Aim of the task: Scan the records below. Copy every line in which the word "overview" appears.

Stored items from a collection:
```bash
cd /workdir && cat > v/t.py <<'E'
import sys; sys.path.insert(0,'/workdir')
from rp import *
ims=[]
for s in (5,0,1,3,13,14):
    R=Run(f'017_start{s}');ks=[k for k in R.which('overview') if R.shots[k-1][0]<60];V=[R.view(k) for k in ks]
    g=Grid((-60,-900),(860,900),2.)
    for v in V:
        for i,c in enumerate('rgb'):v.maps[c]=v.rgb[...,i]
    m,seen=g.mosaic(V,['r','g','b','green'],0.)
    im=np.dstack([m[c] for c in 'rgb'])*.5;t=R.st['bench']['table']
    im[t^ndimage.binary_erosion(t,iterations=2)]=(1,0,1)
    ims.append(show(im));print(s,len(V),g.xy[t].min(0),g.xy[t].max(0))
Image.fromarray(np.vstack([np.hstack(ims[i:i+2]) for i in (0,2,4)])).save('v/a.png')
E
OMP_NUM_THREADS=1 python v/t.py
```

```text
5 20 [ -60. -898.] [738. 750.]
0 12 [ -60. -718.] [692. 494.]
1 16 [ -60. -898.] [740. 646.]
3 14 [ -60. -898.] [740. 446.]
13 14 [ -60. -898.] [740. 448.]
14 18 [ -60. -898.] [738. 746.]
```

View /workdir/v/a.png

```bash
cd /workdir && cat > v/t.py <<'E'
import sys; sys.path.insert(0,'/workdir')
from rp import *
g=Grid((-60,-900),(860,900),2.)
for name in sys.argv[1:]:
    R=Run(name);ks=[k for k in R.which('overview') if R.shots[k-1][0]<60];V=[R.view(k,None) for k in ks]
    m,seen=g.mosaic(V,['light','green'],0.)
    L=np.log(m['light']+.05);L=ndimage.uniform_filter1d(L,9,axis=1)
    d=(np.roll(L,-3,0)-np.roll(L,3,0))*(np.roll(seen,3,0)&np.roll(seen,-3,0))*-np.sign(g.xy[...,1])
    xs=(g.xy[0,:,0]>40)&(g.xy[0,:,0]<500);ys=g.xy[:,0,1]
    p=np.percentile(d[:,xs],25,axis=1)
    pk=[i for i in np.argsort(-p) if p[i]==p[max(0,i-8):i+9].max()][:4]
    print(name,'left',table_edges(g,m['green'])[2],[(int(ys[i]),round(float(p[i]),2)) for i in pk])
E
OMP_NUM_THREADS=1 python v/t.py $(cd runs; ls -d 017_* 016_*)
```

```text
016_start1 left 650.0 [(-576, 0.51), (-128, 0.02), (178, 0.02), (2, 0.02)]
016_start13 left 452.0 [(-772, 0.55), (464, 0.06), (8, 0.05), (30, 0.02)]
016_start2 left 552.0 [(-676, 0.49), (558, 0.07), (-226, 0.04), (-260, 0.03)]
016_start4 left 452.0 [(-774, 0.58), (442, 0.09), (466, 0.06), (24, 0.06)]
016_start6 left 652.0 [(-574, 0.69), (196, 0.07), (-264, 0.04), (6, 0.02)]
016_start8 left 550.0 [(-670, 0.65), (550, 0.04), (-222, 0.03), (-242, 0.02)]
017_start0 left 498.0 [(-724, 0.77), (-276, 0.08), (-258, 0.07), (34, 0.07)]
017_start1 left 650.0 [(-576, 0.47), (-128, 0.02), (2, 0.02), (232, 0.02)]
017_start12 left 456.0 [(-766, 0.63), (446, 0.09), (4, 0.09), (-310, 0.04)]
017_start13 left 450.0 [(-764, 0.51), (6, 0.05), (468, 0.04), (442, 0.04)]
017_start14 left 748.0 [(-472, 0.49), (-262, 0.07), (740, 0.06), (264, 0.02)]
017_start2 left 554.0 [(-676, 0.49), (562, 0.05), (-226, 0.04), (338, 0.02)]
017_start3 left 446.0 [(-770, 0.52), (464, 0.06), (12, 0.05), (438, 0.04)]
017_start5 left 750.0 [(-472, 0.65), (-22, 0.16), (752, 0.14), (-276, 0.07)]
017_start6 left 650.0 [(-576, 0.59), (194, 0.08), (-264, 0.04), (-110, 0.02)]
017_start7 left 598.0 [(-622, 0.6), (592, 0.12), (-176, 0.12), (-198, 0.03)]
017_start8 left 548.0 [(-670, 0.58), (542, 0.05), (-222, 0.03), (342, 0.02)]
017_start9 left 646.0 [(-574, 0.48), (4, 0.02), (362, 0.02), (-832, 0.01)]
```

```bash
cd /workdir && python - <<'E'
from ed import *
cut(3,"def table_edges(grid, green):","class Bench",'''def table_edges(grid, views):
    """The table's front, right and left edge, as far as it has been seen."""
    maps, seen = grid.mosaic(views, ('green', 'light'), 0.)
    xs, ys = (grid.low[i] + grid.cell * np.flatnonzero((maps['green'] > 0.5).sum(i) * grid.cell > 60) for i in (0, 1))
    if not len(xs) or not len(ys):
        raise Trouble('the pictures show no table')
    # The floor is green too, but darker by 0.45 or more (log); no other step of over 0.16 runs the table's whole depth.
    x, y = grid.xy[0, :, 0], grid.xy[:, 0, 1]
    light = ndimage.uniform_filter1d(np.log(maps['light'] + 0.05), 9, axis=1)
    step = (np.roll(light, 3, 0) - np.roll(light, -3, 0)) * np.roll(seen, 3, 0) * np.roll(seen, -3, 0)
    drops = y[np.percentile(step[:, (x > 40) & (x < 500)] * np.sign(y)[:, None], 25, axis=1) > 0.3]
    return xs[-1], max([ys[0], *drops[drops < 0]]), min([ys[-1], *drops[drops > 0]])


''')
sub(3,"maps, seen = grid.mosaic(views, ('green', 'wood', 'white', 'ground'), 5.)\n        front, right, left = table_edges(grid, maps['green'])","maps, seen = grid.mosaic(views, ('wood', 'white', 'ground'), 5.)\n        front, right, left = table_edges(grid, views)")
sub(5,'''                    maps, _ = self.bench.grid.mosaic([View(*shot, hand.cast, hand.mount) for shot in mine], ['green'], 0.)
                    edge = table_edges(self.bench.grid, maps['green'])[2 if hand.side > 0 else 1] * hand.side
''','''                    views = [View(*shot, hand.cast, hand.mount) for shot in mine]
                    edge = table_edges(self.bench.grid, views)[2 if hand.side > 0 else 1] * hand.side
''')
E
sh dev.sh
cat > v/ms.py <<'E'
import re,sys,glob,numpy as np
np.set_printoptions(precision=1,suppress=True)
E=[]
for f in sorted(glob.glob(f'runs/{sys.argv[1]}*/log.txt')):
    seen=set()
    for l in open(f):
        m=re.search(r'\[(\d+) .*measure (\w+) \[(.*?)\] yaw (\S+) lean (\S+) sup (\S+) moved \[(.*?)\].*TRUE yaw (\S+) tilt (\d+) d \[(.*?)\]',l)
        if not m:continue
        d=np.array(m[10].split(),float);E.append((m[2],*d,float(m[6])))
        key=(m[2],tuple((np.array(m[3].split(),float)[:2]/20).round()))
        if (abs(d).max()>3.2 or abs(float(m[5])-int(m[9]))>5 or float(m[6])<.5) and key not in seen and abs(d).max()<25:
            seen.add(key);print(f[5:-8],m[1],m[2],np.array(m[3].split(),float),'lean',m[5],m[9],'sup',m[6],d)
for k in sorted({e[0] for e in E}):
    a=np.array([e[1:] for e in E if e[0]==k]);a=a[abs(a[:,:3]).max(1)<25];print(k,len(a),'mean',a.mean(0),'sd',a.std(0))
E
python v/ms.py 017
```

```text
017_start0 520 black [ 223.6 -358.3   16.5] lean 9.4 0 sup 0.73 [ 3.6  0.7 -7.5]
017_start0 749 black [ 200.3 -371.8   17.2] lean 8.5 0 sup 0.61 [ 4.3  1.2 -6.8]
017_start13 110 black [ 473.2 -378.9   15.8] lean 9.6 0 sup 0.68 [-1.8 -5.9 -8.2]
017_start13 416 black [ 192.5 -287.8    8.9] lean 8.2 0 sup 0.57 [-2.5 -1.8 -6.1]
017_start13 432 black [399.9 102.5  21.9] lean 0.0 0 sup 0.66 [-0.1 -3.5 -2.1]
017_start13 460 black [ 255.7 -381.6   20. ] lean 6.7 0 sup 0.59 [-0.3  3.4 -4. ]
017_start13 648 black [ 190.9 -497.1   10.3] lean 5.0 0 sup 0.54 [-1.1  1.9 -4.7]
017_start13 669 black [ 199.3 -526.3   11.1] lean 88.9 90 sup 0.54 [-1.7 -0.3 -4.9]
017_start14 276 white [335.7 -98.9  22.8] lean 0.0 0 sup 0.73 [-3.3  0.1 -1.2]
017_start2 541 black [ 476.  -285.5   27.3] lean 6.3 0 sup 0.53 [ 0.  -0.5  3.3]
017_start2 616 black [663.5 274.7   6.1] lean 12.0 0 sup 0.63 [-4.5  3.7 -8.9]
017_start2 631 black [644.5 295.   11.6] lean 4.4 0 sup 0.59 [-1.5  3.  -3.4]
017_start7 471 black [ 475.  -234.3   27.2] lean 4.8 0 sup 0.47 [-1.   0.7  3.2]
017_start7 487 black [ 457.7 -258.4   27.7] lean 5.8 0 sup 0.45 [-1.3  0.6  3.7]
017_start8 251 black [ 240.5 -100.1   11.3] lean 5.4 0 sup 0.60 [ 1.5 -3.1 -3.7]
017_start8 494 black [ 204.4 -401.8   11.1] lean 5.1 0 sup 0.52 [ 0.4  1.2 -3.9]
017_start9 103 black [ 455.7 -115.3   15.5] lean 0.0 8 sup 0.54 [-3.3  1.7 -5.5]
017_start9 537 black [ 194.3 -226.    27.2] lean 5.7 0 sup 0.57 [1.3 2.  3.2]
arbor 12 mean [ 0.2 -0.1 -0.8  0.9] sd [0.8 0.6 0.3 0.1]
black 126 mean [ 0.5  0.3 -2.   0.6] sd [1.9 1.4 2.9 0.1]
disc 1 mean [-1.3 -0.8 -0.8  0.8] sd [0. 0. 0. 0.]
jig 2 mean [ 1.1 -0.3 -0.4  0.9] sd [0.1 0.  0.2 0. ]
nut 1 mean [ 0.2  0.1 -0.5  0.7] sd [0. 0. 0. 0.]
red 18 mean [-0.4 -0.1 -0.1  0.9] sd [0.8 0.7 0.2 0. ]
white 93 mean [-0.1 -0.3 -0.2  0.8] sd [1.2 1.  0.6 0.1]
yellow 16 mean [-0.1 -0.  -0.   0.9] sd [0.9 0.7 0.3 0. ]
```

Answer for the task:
    R=Run(f'017_start{s}');ks=[k for k in R.which('overview') if R.shots[k-1][0]<60];V=[R.view(k) for k in ks]
    R=Run(name);ks=[k for k in R.which('overview') if R.shots[k-1][0]<60];V=[R.view(k,None) for k in ks]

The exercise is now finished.